A. C. – David Sassoli era un amico, un’ispirazione. Di lui apprezzavo particolarmente quella sua volontà di essere in sintonia con i giovani, in ascolto: tutte le questioni legate ai giovani per lui erano primarie. E poi, certo… chi è che ha fatto la proposta che Antonio Calò diventasse Cittadino Europeo 2018? David Sassoli. Chi è che ha messo in piedi una tavola rotonda alla sede dell’Onu a Ginevra sulla questione del rapporto Unione Europea e Unione Africana? David Sassoli. Chi è che veniva ad accoglierci quando venivamo con le classi a Bruxelles o a Strasburgo? David Sassoli. E chi si prendeva con Antonio Calò un panino con la porchetta e una birra in una trattoria a discutere di famiglia, di figli e del futuro dell’Europa? David Sassoli.
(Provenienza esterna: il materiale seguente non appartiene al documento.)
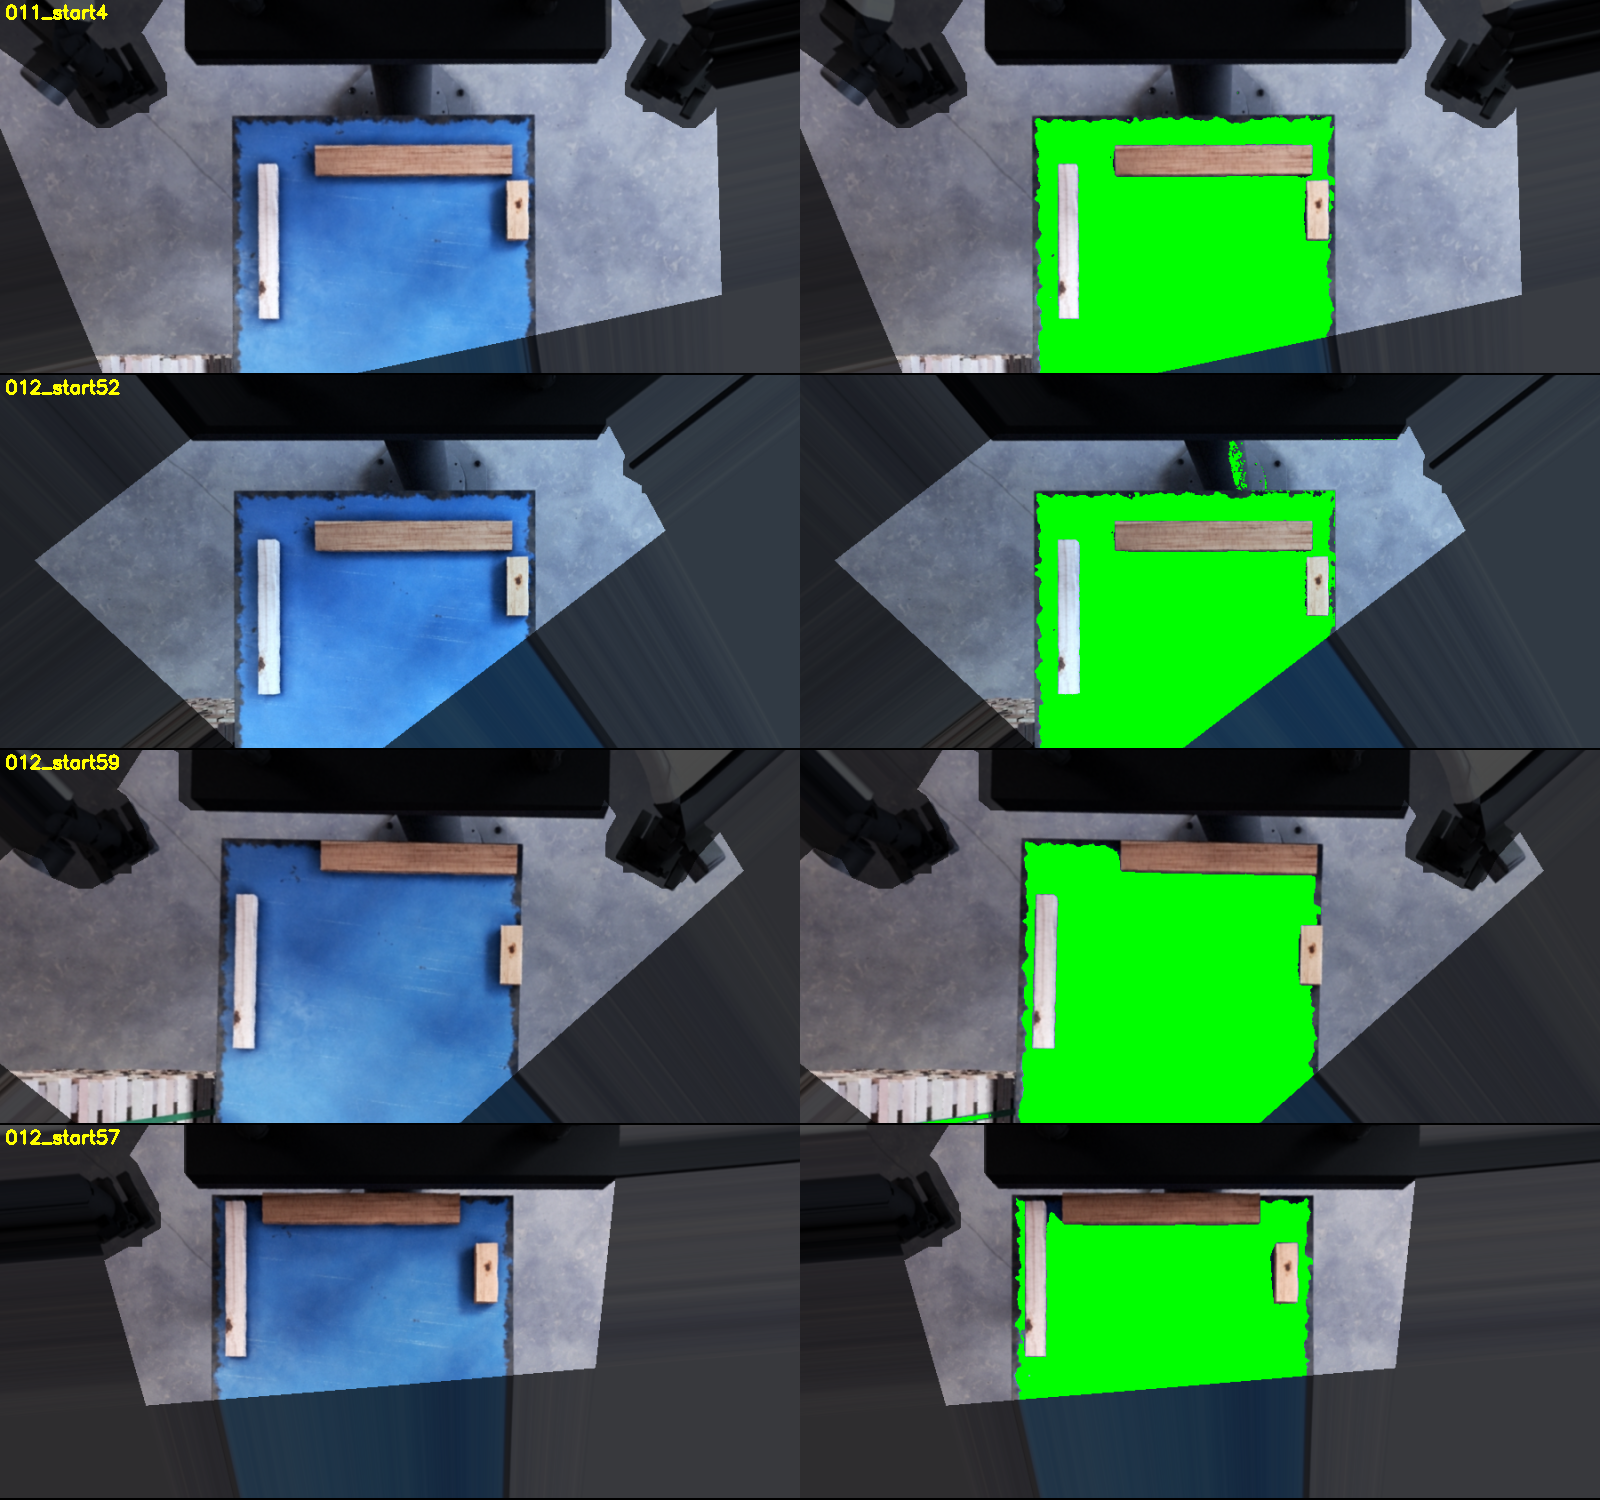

Piango un grande amico e farò di tutto perché la sua testimonianza, il suo essere veramente cittadino europeo, possa continuare a esserci in modo attivo, ma non celebrando una persona – quando si celebrano le persone le seppelliamo due volte! Il cuore di David deve ancora pulsare tra di noi perché ha tantissime cose da dirci e da realizzare. La prefazione al mio libro è un manifesto sull’Europa, su cosa fare e cosa non fare, sull’importanza che per lui ha sempre avuto il tema dei migranti. Così si legge alla fine del suo scritto: «Questo libro ci fa capire che l’accoglienza è possibile, che si può accettare l’altro in modo rispettoso, che si può lavorare bene insieme ed essere persone capaci di creare delle relazioni senza pregiudizi e senza schemi. Tutto questo è possibile ed è indispensabile».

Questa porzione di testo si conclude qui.